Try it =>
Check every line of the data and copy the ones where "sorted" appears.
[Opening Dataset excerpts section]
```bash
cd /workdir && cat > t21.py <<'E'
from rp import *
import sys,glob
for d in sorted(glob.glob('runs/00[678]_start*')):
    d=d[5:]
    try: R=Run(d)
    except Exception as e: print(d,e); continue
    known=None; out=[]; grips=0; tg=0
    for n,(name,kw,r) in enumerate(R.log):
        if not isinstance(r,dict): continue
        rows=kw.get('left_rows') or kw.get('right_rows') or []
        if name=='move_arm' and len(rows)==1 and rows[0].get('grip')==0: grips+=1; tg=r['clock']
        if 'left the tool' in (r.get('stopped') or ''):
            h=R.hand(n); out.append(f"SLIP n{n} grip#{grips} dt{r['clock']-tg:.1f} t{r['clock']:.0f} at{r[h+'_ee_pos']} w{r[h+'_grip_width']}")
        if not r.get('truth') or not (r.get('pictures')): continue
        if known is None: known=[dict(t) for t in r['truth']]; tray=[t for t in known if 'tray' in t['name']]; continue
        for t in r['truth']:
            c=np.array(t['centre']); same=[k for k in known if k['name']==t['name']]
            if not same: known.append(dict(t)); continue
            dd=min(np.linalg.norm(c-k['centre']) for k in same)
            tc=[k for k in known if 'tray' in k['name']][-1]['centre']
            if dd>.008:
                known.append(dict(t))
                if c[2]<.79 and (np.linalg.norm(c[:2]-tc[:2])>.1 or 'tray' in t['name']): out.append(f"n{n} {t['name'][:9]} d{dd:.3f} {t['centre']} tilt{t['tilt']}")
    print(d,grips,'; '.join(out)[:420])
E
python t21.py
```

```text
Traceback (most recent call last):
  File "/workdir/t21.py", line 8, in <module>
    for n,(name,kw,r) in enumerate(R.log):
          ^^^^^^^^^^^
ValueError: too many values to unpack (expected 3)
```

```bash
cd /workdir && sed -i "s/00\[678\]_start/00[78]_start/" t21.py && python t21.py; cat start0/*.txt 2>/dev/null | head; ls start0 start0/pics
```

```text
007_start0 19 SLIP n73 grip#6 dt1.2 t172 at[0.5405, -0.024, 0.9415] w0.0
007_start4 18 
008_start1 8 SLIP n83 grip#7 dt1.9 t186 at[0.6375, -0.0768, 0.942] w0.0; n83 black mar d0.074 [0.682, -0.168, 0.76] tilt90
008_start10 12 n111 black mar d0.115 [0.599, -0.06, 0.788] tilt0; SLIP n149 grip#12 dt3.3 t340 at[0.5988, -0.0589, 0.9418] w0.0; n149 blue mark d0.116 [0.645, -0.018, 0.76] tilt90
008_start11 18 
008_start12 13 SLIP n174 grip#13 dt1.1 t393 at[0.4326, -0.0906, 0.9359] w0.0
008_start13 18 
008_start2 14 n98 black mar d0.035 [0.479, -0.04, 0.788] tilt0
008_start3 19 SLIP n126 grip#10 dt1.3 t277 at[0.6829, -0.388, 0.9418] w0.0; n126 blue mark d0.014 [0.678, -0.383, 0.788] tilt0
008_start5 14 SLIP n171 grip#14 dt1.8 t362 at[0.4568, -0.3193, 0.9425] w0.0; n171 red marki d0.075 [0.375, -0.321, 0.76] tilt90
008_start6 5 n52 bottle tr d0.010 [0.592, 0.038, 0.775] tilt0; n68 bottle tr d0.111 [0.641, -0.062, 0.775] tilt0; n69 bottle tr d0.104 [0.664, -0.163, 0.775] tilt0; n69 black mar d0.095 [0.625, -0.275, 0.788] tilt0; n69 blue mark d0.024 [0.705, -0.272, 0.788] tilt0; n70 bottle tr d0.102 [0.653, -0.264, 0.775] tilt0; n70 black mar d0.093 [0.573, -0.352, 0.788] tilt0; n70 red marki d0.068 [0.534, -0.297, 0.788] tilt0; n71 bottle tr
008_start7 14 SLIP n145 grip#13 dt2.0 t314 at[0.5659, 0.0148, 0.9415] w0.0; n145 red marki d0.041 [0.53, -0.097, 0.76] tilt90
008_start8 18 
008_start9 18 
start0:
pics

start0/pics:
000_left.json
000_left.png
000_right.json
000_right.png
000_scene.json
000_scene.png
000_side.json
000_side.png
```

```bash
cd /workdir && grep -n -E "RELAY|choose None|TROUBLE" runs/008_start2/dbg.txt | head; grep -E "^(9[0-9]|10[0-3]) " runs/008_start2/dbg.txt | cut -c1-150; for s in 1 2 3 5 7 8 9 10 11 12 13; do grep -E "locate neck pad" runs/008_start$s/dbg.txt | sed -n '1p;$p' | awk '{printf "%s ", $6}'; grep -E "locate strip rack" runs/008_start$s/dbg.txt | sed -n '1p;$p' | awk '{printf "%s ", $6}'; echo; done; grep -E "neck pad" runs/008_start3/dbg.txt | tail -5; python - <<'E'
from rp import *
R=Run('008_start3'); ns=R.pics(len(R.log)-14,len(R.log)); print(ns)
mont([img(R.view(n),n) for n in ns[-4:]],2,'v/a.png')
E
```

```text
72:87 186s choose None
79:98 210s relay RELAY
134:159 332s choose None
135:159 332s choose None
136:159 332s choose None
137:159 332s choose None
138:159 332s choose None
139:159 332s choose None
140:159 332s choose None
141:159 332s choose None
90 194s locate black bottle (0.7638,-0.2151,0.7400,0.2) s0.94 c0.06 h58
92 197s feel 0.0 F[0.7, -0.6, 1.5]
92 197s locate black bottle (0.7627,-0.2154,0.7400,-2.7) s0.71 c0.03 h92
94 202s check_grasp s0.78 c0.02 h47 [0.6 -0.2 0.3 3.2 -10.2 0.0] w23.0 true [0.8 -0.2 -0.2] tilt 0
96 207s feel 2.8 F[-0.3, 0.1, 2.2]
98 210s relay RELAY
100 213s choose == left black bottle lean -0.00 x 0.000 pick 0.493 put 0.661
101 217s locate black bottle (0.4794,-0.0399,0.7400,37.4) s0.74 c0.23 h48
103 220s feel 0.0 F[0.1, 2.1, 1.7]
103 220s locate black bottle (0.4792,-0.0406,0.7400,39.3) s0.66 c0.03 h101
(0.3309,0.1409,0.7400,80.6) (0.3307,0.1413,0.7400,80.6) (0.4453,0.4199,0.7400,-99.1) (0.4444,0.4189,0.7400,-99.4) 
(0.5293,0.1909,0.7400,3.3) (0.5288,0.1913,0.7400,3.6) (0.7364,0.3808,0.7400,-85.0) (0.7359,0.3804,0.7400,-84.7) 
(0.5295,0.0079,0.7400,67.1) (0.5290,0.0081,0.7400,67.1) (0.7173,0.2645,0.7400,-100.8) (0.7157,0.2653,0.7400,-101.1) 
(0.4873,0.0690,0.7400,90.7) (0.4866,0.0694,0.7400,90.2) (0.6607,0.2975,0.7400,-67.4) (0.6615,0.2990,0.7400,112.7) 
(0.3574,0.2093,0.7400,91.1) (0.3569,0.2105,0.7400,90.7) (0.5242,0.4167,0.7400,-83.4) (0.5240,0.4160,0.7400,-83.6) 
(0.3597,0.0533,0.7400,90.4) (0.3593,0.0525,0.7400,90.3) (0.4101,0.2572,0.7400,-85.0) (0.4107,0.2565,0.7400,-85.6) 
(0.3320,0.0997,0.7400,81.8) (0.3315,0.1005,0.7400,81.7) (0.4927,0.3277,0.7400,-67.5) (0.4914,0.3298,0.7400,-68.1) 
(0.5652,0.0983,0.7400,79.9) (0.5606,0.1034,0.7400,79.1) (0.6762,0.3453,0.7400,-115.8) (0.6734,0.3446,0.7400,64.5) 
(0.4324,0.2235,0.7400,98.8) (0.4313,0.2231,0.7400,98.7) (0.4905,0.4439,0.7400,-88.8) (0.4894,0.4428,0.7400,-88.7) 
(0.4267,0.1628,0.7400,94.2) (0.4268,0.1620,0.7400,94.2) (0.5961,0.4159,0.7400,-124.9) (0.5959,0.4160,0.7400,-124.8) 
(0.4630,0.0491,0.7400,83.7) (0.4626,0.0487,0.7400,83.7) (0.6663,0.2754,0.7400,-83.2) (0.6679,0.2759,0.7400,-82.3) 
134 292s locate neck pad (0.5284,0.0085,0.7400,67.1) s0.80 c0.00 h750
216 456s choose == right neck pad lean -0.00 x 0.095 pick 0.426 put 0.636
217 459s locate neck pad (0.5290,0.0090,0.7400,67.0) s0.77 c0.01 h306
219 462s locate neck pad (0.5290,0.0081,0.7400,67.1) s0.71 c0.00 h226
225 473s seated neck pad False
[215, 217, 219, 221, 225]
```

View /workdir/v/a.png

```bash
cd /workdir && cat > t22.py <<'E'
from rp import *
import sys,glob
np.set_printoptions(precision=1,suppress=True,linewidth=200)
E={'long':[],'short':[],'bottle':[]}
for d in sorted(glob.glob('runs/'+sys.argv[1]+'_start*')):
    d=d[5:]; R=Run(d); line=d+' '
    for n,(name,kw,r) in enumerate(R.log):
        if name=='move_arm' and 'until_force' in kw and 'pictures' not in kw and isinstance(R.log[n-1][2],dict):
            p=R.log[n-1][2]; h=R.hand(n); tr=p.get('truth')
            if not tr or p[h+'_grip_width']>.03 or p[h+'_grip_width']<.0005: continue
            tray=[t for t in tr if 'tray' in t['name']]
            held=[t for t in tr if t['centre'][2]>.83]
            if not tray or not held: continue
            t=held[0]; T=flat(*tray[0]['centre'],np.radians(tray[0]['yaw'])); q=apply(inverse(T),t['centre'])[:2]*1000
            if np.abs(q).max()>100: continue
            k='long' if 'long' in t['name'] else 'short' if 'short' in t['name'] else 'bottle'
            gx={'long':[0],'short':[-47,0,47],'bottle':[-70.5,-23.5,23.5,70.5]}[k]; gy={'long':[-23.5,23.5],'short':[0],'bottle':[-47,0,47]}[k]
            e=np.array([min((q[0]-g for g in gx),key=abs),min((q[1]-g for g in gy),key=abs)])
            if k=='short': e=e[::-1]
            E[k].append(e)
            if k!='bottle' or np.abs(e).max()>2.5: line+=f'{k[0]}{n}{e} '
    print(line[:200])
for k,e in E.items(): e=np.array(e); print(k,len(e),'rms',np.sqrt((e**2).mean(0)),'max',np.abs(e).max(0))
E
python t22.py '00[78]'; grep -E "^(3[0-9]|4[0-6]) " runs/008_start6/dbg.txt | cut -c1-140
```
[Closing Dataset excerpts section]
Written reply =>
for d in sorted(glob.glob('runs/00[678]_start*')):
for d in sorted(glob.glob('runs/'+sys.argv[1]+'_start*')):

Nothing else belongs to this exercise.